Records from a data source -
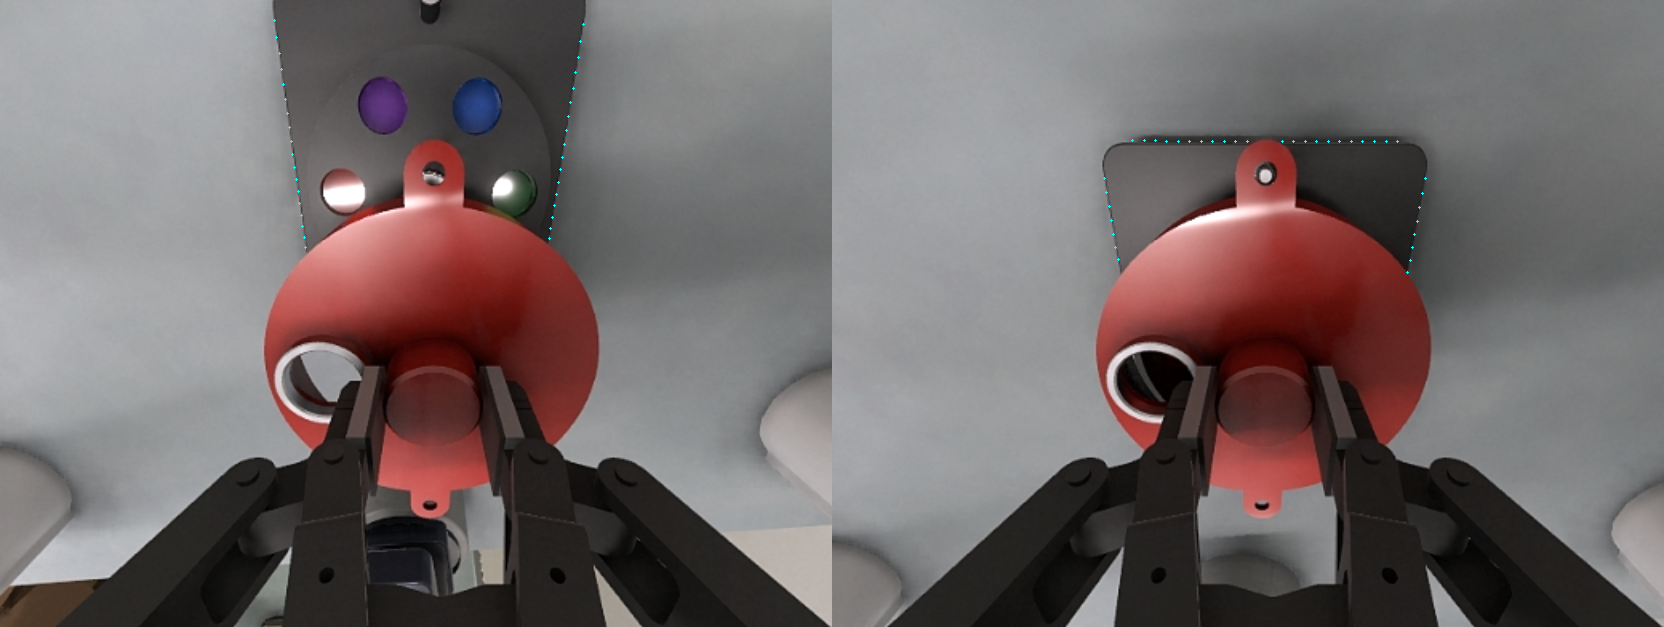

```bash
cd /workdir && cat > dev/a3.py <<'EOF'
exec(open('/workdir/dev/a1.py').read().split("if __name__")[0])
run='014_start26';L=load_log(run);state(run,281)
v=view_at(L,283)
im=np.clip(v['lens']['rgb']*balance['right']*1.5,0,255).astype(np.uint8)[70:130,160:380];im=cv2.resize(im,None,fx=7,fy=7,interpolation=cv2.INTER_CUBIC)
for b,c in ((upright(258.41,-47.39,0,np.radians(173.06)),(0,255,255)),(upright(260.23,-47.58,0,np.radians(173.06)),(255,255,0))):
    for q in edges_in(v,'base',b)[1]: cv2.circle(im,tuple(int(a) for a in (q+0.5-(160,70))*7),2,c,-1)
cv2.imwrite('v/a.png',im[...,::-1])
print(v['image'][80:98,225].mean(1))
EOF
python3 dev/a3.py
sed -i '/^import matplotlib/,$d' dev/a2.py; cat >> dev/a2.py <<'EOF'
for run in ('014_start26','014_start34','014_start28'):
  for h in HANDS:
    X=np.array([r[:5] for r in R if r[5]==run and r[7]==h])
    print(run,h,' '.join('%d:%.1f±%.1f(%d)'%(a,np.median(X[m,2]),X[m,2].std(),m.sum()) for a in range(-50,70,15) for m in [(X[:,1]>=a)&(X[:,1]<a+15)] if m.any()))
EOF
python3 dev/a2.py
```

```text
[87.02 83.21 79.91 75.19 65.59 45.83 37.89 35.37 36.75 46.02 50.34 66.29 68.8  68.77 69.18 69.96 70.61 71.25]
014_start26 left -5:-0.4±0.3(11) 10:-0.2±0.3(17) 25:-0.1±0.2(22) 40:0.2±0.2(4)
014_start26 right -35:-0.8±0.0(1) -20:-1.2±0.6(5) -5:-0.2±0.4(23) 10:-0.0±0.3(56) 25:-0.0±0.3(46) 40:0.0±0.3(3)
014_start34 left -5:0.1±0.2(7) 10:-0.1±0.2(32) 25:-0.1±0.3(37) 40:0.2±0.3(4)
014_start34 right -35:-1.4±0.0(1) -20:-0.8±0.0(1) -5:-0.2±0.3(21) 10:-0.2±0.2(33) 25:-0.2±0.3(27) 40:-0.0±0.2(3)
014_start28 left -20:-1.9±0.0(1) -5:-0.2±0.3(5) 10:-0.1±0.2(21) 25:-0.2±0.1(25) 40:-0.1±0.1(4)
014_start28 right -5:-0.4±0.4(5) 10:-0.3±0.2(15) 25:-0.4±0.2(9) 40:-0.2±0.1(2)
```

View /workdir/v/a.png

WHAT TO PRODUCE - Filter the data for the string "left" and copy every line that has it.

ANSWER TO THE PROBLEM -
014_start26 left -5:-0.4±0.3(11) 10:-0.2±0.3(17) 25:-0.1±0.2(22) 40:0.2±0.2(4)
014_start34 left -5:0.1±0.2(7) 10:-0.1±0.2(32) 25:-0.1±0.3(37) 40:0.2±0.3(4)
014_start28 left -20:-1.9±0.0(1) -5:-0.2±0.3(5) 10:-0.1±0.2(21) 25:-0.2±0.1(25) 40:-0.1±0.1(4)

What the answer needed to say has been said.